Pesada carga la que tiene sobre sus espaldas quien quiera trasladar la obra de Bioy Casares al cine. Los textos del gran escritor argentino (perdón, borgianos) parecen tener un aura de densidad compleja de poner ante cámara. En ese sentido, el film de Alejandro Chomski no escapa, en parte, a esa maldición, aunque a medida que avanza en el relato logra sortear más de un escollo. Quizá podamos tomar a El sueño de los héroes, de Sergio Renán, como referencia basal en esto de adaptar la obra de Bioy (dejando de lado a Lost, claro). En ese sentido, y salvando las distancias entre uno y otro film, puede que este trabajo de Chomski no descolle, pero ha sabido meterse en el espíritu de un texto difícil y que al entrar de lleno en el terreno fantástico retuerce aún más la labor de la adaptación. Sobre todo para el cine argentino, poco adepto a todo aquello que bordee al sci-fi.

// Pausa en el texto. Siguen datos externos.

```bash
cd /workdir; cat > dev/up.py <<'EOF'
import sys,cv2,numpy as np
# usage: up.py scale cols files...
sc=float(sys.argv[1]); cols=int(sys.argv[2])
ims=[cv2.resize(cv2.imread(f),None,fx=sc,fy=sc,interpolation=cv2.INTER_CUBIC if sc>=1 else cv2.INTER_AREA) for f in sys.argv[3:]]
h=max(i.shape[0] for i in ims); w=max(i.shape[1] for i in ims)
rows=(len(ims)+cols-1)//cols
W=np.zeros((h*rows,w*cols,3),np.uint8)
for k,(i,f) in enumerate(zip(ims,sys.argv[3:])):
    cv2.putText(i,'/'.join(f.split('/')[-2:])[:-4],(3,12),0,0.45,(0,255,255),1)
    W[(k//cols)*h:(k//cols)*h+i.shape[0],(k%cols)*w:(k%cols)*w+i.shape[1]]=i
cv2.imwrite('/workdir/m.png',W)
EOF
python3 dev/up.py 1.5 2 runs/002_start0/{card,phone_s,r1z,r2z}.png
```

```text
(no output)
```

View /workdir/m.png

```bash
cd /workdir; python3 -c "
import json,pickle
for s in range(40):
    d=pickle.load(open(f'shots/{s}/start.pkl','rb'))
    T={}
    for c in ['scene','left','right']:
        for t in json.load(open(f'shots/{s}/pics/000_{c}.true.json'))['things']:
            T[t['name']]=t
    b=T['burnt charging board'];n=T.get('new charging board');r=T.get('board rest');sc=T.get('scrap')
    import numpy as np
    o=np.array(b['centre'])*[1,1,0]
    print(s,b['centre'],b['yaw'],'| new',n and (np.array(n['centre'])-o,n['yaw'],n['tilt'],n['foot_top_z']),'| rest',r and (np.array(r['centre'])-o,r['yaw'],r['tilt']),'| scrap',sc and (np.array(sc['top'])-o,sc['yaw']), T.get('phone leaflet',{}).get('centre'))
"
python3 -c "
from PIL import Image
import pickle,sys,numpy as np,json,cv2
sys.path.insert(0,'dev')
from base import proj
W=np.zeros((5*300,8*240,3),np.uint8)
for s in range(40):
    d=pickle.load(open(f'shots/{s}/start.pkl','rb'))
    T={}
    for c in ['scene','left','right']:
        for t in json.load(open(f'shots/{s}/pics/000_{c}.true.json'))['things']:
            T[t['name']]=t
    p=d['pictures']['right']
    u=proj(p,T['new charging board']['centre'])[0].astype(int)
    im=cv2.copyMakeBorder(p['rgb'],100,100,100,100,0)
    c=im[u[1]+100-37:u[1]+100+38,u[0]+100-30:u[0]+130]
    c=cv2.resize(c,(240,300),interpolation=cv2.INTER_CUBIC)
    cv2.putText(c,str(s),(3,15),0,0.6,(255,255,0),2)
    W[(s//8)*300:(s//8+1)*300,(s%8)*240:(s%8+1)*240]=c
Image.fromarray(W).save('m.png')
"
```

La historia gira en torno a un hombre gris (Luis Machín) preocupado por la salud mental de su mujer (Esther Goris) y que acude a un centro psiquiátrico en busca de ayuda. Pero la solución, lejos de ser tal, se transforma en problema mayor cuando el sufriente esposo nota que su mujer ya no parece ser ella. "Nunca me había hecho un fellatio", remarca como para dejar en claro que las cosas ya no son lo que eran. Sin embargo, habrá más para el derrotero de nuestro antihéroe de turno, quien parece destinado a mucho más que lidiar con una amante que se le hace extraña. Chomski hace que su película aumente en interés y certeza a medida que avanzan los minutos, pasando de una inicial sensación de film al viejo estilo (o de perfil anticuado, de amarillenta usanza narrativa) a una bienvenida fluidez entre los personajes, sobre todo cuando el psiquiatra que compone Carlos Belloso se cruza con el fatídico hombrecito gris. En ese sentido, es destacable el trabajo de Esther Goris y lo del propio Machín, no así la performance de Florencia Peña, con un personaje que no luce, que pese al lugar relevante que ocupa en el texto escrito, aquí podría haber quedado afuera por su falta de escencia y atractivo. Con los últimos minutos del film llega el clímax, muy bien logrado, contando con una historia circular que, vale el subrayado, crece en interés conforme el avanza el metraje, lo cual fue bien aprovechado por un director que supo interpretar la obra de un escritor que parece abrir a sus adaptadores sus pesadas puertas solo de vez en cuando. Quizá esta sea una de esas ocasiones.